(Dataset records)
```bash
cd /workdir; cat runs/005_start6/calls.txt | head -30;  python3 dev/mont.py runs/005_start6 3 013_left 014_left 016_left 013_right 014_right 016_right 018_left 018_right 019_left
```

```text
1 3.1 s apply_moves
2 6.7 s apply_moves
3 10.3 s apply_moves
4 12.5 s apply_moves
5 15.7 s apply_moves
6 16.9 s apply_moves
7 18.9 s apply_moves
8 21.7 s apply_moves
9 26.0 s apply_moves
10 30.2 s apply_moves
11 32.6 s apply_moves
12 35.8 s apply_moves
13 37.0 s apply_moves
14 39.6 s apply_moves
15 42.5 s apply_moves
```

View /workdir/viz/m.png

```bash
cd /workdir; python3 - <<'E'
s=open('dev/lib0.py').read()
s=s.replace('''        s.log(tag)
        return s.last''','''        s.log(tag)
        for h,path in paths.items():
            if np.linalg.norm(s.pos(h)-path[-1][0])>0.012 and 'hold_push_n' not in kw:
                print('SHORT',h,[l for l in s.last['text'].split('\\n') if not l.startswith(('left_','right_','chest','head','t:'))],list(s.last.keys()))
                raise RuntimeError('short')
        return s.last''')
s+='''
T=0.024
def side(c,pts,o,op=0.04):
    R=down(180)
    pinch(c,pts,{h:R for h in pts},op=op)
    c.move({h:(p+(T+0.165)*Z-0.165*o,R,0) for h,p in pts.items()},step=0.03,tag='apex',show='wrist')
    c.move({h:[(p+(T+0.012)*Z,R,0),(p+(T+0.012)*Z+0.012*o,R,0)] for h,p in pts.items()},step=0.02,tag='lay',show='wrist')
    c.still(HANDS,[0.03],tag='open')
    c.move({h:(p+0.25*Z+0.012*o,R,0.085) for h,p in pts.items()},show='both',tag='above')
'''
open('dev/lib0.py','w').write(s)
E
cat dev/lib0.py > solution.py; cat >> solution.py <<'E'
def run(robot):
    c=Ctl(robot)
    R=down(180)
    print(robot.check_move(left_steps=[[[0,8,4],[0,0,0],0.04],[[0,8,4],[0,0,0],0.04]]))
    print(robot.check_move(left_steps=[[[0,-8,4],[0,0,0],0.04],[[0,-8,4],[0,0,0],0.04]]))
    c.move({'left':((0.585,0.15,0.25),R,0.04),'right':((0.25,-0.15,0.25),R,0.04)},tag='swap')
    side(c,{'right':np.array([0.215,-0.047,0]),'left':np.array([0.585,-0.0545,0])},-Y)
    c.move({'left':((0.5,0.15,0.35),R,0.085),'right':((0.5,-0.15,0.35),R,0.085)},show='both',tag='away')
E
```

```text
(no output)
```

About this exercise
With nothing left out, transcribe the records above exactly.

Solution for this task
```bash
cd /workdir; cat runs/005_start6/calls.txt | head -30;  python3 dev/mont.py runs/005_start6 3 013_left 014_left 016_left 013_right 014_right 016_right 018_left 018_right 019_left
```

```text
1 3.1 s apply_moves
2 6.7 s apply_moves
3 10.3 s apply_moves
4 12.5 s apply_moves
5 15.7 s apply_moves
6 16.9 s apply_moves
7 18.9 s apply_moves
8 21.7 s apply_moves
9 26.0 s apply_moves
10 30.2 s apply_moves
11 32.6 s apply_moves
12 35.8 s apply_moves
13 37.0 s apply_moves
14 39.6 s apply_moves
15 42.5 s apply_moves
```

View /workdir/viz/m.png

```bash
cd /workdir; python3 - <<'E'
s=open('dev/lib0.py').read()
s=s.replace('''        s.log(tag)
        return s.last''','''        s.log(tag)
        for h,path in paths.items():
            if np.linalg.norm(s.pos(h)-path[-1][0])>0.012 and 'hold_push_n' not in kw:
                print('SHORT',h,[l for l in s.last['text'].split('\\n') if not l.startswith(('left_','right_','chest','head','t:'))],list(s.last.keys()))
                raise RuntimeError('short')
        return s.last''')
s+='''
T=0.024
def side(c,pts,o,op=0.04):
    R=down(180)
    pinch(c,pts,{h:R for h in pts},op=op)
    c.move({h:(p+(T+0.165)*Z-0.165*o,R,0) for h,p in pts.items()},step=0.03,tag='apex',show='wrist')
    c.move({h:[(p+(T+0.012)*Z,R,0),(p+(T+0.012)*Z+0.012*o,R,0)] for h,p in pts.items()},step=0.02,tag='lay',show='wrist')
    c.still(HANDS,[0.03],tag='open')
    c.move({h:(p+0.25*Z+0.012*o,R,0.085) for h,p in pts.items()},show='both',tag='above')
'''
open('dev/lib0.py','w').write(s)
E
cat dev/lib0.py > solution.py; cat >> solution.py <<'E'
def run(robot):
    c=Ctl(robot)
    R=down(180)
    print(robot.check_move(left_steps=[[[0,8,4],[0,0,0],0.04],[[0,8,4],[0,0,0],0.04]]))
    print(robot.check_move(left_steps=[[[0,-8,4],[0,0,0],0.04],[[0,-8,4],[0,0,0],0.04]]))
    c.move({'left':((0.585,0.15,0.25),R,0.04),'right':((0.25,-0.15,0.25),R,0.04)},tag='swap')
    side(c,{'right':np.array([0.215,-0.047,0]),'left':np.array([0.585,-0.0545,0])},-Y)
    c.move({'left':((0.5,0.15,0.35),R,0.085),'right':((0.5,-0.15,0.35),R,0.085)},show='both',tag='away')
E
```

```text
(no output)
```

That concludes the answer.